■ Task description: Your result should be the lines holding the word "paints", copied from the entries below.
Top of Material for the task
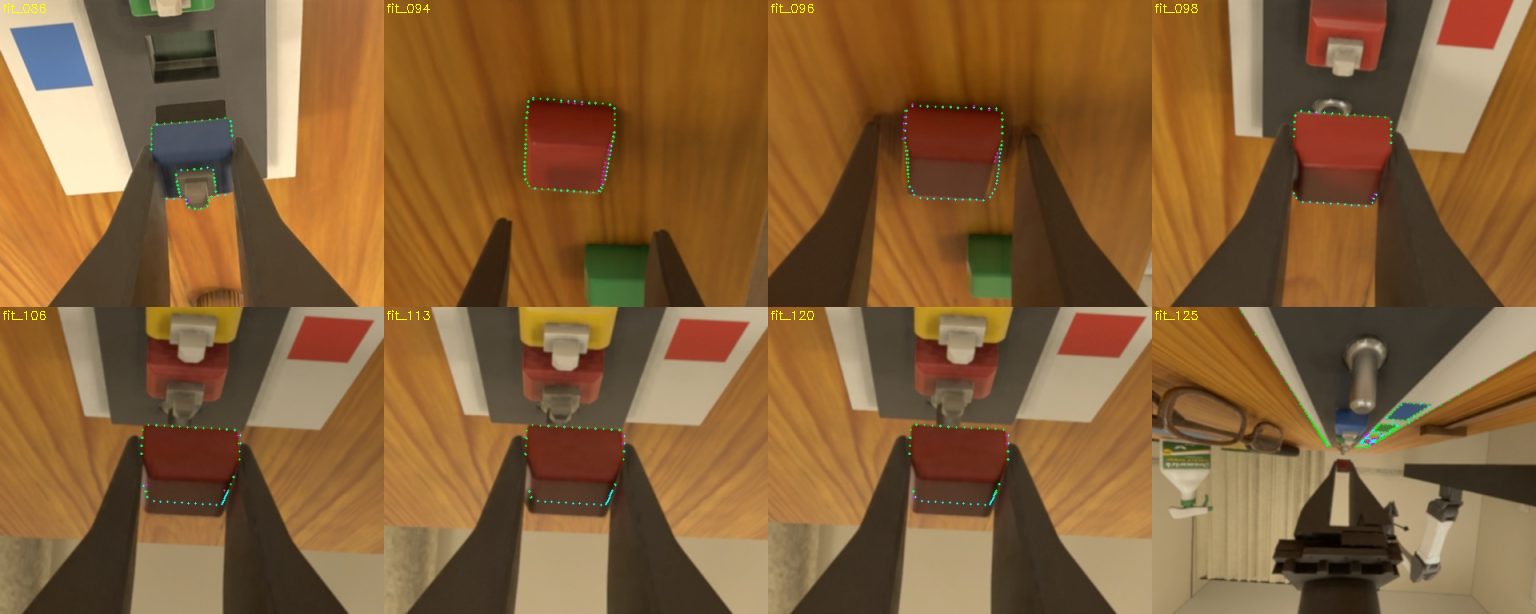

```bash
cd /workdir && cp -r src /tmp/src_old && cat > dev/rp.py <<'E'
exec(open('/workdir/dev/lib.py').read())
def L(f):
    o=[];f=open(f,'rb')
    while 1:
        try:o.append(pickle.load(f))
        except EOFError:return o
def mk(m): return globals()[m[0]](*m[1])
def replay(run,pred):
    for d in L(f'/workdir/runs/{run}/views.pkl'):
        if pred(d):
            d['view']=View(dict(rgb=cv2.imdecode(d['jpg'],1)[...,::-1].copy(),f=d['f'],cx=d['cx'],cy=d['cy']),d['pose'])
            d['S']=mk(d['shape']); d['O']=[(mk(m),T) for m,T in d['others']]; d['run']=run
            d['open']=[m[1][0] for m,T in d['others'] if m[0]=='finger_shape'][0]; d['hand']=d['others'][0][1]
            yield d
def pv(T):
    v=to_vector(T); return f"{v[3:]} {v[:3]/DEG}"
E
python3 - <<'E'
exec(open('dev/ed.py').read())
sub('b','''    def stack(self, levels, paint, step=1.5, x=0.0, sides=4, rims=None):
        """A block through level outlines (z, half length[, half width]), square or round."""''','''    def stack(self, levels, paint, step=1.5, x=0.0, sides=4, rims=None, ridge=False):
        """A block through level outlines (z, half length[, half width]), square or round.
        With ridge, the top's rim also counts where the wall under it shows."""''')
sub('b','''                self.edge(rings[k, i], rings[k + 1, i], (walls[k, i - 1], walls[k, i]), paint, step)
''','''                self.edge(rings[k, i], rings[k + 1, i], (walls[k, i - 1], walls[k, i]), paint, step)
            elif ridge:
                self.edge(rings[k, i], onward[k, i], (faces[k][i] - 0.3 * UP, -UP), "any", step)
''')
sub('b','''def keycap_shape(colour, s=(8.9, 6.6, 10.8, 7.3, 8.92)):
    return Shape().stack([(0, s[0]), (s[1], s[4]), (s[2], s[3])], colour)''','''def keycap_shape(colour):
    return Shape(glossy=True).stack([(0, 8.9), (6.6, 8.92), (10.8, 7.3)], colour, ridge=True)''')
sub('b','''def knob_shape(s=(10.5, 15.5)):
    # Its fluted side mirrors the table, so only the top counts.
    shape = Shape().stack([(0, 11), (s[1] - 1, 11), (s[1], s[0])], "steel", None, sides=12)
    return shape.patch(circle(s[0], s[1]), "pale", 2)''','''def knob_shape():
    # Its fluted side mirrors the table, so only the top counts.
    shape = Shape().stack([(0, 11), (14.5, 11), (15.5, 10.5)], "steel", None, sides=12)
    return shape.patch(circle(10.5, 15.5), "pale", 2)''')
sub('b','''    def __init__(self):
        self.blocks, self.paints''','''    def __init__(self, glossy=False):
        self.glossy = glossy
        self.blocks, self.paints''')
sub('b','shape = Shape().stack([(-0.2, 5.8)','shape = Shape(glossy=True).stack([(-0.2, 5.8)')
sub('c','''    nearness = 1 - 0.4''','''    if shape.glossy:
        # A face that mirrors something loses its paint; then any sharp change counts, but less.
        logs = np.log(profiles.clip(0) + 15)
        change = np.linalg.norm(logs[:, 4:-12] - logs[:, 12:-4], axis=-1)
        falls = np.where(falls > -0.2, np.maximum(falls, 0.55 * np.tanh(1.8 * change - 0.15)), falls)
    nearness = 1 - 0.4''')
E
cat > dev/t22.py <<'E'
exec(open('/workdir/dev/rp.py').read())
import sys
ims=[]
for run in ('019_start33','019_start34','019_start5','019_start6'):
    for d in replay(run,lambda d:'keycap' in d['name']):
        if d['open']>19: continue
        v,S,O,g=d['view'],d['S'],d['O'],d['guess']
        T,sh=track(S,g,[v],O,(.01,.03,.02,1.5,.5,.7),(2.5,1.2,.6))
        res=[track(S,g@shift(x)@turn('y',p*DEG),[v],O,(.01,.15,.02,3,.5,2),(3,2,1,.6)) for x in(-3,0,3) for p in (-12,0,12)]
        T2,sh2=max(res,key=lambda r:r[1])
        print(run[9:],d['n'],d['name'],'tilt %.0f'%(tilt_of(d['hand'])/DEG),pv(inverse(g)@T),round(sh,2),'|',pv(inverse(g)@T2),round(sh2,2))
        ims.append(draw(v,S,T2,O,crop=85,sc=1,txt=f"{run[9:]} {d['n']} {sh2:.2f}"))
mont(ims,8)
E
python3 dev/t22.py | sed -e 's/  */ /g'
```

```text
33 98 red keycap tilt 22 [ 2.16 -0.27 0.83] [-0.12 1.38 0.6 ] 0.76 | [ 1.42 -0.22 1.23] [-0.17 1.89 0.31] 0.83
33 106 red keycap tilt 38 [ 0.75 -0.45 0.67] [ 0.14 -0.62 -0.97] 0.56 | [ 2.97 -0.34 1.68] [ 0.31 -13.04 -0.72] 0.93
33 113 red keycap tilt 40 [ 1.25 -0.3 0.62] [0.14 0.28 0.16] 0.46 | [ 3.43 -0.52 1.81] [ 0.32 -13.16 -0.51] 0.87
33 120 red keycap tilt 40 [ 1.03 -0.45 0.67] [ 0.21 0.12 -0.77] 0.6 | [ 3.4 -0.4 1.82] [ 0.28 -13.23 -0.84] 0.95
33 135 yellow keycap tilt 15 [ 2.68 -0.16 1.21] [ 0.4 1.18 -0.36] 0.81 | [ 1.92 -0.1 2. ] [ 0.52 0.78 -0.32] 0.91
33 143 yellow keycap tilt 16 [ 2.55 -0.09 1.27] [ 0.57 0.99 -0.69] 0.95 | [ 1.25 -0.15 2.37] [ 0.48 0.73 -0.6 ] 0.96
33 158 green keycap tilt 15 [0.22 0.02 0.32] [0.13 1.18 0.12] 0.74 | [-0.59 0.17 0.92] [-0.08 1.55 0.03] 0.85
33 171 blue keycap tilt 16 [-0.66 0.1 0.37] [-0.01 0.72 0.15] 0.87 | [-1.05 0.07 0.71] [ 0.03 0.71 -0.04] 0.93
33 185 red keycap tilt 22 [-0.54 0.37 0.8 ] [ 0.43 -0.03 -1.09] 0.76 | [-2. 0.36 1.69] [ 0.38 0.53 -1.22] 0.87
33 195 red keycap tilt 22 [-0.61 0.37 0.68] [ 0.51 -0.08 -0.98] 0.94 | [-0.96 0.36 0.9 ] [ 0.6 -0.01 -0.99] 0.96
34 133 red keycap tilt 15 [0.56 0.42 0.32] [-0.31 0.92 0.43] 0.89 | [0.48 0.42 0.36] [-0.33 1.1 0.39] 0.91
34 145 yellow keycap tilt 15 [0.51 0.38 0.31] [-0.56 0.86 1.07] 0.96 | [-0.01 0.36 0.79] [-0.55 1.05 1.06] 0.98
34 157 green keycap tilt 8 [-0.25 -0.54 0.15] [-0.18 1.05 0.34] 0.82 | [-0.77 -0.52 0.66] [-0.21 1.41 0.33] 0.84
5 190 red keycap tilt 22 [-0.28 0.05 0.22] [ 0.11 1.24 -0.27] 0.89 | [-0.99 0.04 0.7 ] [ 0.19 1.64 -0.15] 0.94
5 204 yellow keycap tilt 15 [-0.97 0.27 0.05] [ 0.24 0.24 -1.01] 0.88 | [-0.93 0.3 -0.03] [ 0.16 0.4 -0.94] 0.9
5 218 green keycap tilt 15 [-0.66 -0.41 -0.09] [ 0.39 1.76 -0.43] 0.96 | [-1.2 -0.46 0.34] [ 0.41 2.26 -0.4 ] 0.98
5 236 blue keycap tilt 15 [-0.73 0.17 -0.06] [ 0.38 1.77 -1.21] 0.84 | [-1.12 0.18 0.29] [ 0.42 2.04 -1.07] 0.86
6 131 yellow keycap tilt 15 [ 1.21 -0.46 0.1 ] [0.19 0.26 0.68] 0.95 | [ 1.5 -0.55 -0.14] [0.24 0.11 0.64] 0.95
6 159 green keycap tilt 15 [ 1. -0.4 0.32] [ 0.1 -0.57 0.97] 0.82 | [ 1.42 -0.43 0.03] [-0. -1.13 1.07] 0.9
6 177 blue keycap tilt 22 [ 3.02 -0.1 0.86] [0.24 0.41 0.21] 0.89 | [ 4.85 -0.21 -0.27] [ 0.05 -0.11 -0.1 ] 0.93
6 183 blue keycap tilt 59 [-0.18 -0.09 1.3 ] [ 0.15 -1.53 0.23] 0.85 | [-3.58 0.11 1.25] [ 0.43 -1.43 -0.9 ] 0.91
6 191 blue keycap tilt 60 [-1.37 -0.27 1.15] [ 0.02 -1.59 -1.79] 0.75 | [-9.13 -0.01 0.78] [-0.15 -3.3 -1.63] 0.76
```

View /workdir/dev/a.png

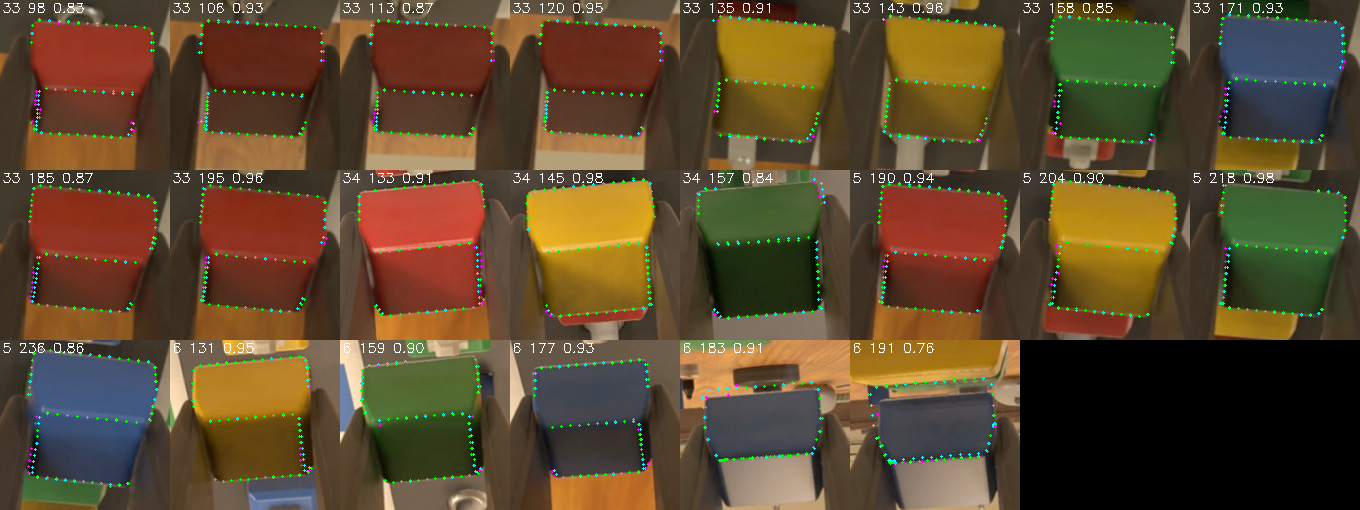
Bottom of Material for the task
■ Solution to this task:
        self.blocks, self.paints''','''    def __init__(self, glossy=False):
        self.blocks, self.paints''')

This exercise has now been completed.